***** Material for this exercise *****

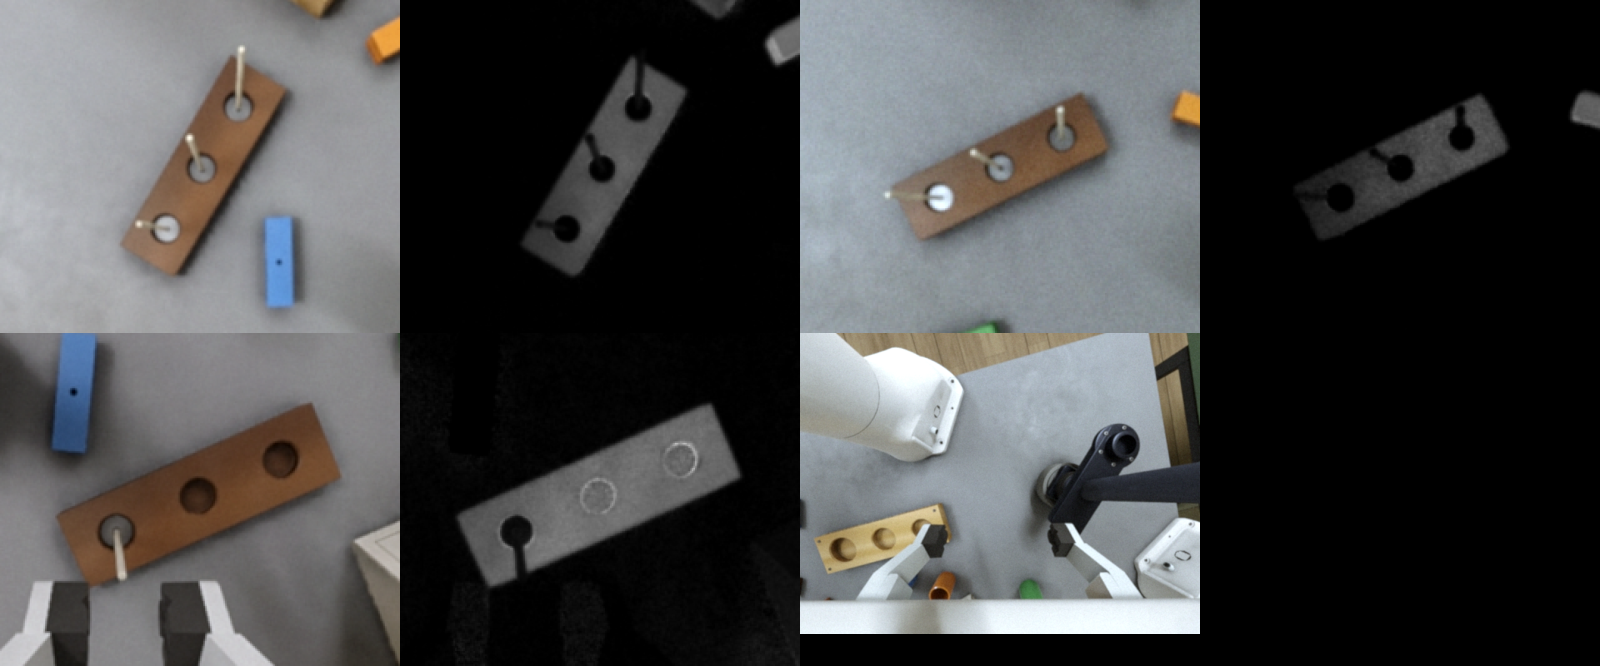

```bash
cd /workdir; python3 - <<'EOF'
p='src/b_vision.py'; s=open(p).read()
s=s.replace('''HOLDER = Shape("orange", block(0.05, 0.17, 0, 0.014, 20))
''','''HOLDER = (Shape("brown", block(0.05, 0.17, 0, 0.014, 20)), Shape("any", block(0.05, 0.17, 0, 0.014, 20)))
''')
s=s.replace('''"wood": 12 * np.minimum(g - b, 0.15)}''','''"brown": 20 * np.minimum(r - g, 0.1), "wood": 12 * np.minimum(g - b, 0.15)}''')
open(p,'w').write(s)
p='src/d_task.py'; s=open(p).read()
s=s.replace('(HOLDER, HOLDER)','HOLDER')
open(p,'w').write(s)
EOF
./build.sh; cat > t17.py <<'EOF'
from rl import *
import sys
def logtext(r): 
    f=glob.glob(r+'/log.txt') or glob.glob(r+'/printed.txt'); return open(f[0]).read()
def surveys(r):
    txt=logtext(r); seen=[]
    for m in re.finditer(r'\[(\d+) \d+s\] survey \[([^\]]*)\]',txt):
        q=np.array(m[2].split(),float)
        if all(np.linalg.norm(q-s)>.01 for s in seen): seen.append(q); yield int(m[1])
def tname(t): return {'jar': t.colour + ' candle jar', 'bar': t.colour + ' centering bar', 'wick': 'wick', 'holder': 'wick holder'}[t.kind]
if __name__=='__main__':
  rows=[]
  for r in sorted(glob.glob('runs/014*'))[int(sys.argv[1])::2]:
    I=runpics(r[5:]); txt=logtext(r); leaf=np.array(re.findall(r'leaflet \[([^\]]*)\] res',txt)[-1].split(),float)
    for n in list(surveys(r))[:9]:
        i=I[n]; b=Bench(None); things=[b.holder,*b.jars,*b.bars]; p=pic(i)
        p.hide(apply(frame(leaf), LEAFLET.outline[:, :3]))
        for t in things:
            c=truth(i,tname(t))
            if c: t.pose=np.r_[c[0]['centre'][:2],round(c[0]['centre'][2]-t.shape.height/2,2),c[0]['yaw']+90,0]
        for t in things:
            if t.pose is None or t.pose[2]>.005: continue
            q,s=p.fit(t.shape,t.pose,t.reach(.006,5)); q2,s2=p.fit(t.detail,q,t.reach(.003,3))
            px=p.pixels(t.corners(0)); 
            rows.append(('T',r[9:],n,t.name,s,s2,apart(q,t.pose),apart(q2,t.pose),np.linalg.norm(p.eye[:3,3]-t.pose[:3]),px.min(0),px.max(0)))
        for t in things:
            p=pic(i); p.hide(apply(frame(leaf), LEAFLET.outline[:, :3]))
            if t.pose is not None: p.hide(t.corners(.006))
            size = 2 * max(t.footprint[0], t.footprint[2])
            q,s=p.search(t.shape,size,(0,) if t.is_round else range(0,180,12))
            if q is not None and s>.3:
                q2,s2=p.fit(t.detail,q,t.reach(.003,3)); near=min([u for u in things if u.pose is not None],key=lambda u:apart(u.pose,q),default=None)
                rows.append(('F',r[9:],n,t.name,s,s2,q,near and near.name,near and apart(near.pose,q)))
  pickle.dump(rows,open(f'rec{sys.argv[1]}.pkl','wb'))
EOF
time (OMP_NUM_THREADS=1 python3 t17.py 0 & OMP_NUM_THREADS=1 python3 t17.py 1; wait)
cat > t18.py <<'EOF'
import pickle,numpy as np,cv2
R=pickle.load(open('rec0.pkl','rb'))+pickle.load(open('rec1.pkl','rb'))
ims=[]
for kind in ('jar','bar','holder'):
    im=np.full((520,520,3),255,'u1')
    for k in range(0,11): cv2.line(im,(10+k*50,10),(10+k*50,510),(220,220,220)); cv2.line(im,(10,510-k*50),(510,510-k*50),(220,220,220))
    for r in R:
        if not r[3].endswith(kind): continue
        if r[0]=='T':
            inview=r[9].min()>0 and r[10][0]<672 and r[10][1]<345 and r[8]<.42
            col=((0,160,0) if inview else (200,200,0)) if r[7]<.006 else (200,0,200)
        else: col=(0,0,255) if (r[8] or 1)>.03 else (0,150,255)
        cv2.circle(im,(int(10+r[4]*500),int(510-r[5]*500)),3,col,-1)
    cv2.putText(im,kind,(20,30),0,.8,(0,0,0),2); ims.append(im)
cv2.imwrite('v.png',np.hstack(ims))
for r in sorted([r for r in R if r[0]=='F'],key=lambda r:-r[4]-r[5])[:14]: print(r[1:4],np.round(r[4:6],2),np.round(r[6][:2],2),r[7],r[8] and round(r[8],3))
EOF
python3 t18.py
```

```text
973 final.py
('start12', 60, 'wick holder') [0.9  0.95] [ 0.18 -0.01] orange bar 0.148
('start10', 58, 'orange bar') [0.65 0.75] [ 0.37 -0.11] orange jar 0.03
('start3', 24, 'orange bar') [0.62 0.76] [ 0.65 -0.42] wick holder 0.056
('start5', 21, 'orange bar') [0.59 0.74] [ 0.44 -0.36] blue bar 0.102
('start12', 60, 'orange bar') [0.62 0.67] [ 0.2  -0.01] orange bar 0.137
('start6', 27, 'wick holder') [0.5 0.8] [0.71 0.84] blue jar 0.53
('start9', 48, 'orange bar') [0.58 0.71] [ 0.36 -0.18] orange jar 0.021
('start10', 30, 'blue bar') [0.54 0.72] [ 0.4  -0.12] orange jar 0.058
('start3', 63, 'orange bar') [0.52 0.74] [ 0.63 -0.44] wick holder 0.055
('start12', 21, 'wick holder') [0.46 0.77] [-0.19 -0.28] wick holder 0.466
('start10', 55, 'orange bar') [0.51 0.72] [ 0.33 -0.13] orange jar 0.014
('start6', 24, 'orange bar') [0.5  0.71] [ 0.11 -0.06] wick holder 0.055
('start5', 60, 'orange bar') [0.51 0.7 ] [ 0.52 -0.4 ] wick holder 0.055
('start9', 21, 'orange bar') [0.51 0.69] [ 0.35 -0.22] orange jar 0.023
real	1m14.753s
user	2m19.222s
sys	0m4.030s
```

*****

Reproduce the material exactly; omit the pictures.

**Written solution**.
```bash
cd /workdir; python3 - <<'EOF'
p='src/b_vision.py'; s=open(p).read()
s=s.replace('''HOLDER = Shape("orange", block(0.05, 0.17, 0, 0.014, 20))
''','''HOLDER = (Shape("brown", block(0.05, 0.17, 0, 0.014, 20)), Shape("any", block(0.05, 0.17, 0, 0.014, 20)))
''')
s=s.replace('''"wood": 12 * np.minimum(g - b, 0.15)}''','''"brown": 20 * np.minimum(r - g, 0.1), "wood": 12 * np.minimum(g - b, 0.15)}''')
open(p,'w').write(s)
p='src/d_task.py'; s=open(p).read()
s=s.replace('(HOLDER, HOLDER)','HOLDER')
open(p,'w').write(s)
EOF
./build.sh; cat > t17.py <<'EOF'
from rl import *
import sys
def logtext(r): 
    f=glob.glob(r+'/log.txt') or glob.glob(r+'/printed.txt'); return open(f[0]).read()
def surveys(r):
    txt=logtext(r); seen=[]
    for m in re.finditer(r'\[(\d+) \d+s\] survey \[([^\]]*)\]',txt):
        q=np.array(m[2].split(),float)
        if all(np.linalg.norm(q-s)>.01 for s in seen): seen.append(q); yield int(m[1])
def tname(t): return {'jar': t.colour + ' candle jar', 'bar': t.colour + ' centering bar', 'wick': 'wick', 'holder': 'wick holder'}[t.kind]
if __name__=='__main__':
  rows=[]
  for r in sorted(glob.glob('runs/014*'))[int(sys.argv[1])::2]:
    I=runpics(r[5:]); txt=logtext(r); leaf=np.array(re.findall(r'leaflet \[([^\]]*)\] res',txt)[-1].split(),float)
    for n in list(surveys(r))[:9]:
        i=I[n]; b=Bench(None); things=[b.holder,*b.jars,*b.bars]; p=pic(i)
        p.hide(apply(frame(leaf), LEAFLET.outline[:, :3]))
        for t in things:
            c=truth(i,tname(t))
            if c: t.pose=np.r_[c[0]['centre'][:2],round(c[0]['centre'][2]-t.shape.height/2,2),c[0]['yaw']+90,0]
        for t in things:
            if t.pose is None or t.pose[2]>.005: continue
            q,s=p.fit(t.shape,t.pose,t.reach(.006,5)); q2,s2=p.fit(t.detail,q,t.reach(.003,3))
            px=p.pixels(t.corners(0)); 
            rows.append(('T',r[9:],n,t.name,s,s2,apart(q,t.pose),apart(q2,t.pose),np.linalg.norm(p.eye[:3,3]-t.pose[:3]),px.min(0),px.max(0)))
        for t in things:
            p=pic(i); p.hide(apply(frame(leaf), LEAFLET.outline[:, :3]))
            if t.pose is not None: p.hide(t.corners(.006))
            size = 2 * max(t.footprint[0], t.footprint[2])
            q,s=p.search(t.shape,size,(0,) if t.is_round else range(0,180,12))
            if q is not None and s>.3:
                q2,s2=p.fit(t.detail,q,t.reach(.003,3)); near=min([u for u in things if u.pose is not None],key=lambda u:apart(u.pose,q),default=None)
                rows.append(('F',r[9:],n,t.name,s,s2,q,near and near.name,near and apart(near.pose,q)))
  pickle.dump(rows,open(f'rec{sys.argv[1]}.pkl','wb'))
EOF
time (OMP_NUM_THREADS=1 python3 t17.py 0 & OMP_NUM_THREADS=1 python3 t17.py 1; wait)
cat > t18.py <<'EOF'
import pickle,numpy as np,cv2
R=pickle.load(open('rec0.pkl','rb'))+pickle.load(open('rec1.pkl','rb'))
ims=[]
for kind in ('jar','bar','holder'):
    im=np.full((520,520,3),255,'u1')
    for k in range(0,11): cv2.line(im,(10+k*50,10),(10+k*50,510),(220,220,220)); cv2.line(im,(10,510-k*50),(510,510-k*50),(220,220,220))
    for r in R:
        if not r[3].endswith(kind): continue
        if r[0]=='T':
            inview=r[9].min()>0 and r[10][0]<672 and r[10][1]<345 and r[8]<.42
            col=((0,160,0) if inview else (200,200,0)) if r[7]<.006 else (200,0,200)
        else: col=(0,0,255) if (r[8] or 1)>.03 else (0,150,255)
        cv2.circle(im,(int(10+r[4]*500),int(510-r[5]*500)),3,col,-1)
    cv2.putText(im,kind,(20,30),0,.8,(0,0,0),2); ims.append(im)
cv2.imwrite('v.png',np.hstack(ims))
for r in sorted([r for r in R if r[0]=='F'],key=lambda r:-r[4]-r[5])[:14]: print(r[1:4],np.round(r[4:6],2),np.round(r[6][:2],2),r[7],r[8] and round(r[8],3))
EOF
python3 t18.py
```

```text
973 final.py
('start12', 60, 'wick holder') [0.9  0.95] [ 0.18 -0.01] orange bar 0.148
('start10', 58, 'orange bar') [0.65 0.75] [ 0.37 -0.11] orange jar 0.03
('start3', 24, 'orange bar') [0.62 0.76] [ 0.65 -0.42] wick holder 0.056
('start5', 21, 'orange bar') [0.59 0.74] [ 0.44 -0.36] blue bar 0.102
('start12', 60, 'orange bar') [0.62 0.67] [ 0.2  -0.01] orange bar 0.137
('start6', 27, 'wick holder') [0.5 0.8] [0.71 0.84] blue jar 0.53
('start9', 48, 'orange bar') [0.58 0.71] [ 0.36 -0.18] orange jar 0.021
('start10', 30, 'blue bar') [0.54 0.72] [ 0.4  -0.12] orange jar 0.058
('start3', 63, 'orange bar') [0.52 0.74] [ 0.63 -0.44] wick holder 0.055
('start12', 21, 'wick holder') [0.46 0.77] [-0.19 -0.28] wick holder 0.466
('start10', 55, 'orange bar') [0.51 0.72] [ 0.33 -0.13] orange jar 0.014
('start6', 24, 'orange bar') [0.5  0.71] [ 0.11 -0.06] wick holder 0.055
('start5', 60, 'orange bar') [0.51 0.7 ] [ 0.52 -0.4 ] wick holder 0.055
('start9', 21, 'orange bar') [0.51 0.69] [ 0.35 -0.22] orange jar 0.023
real	1m14.753s
user	2m19.222s
sys	0m4.030s
```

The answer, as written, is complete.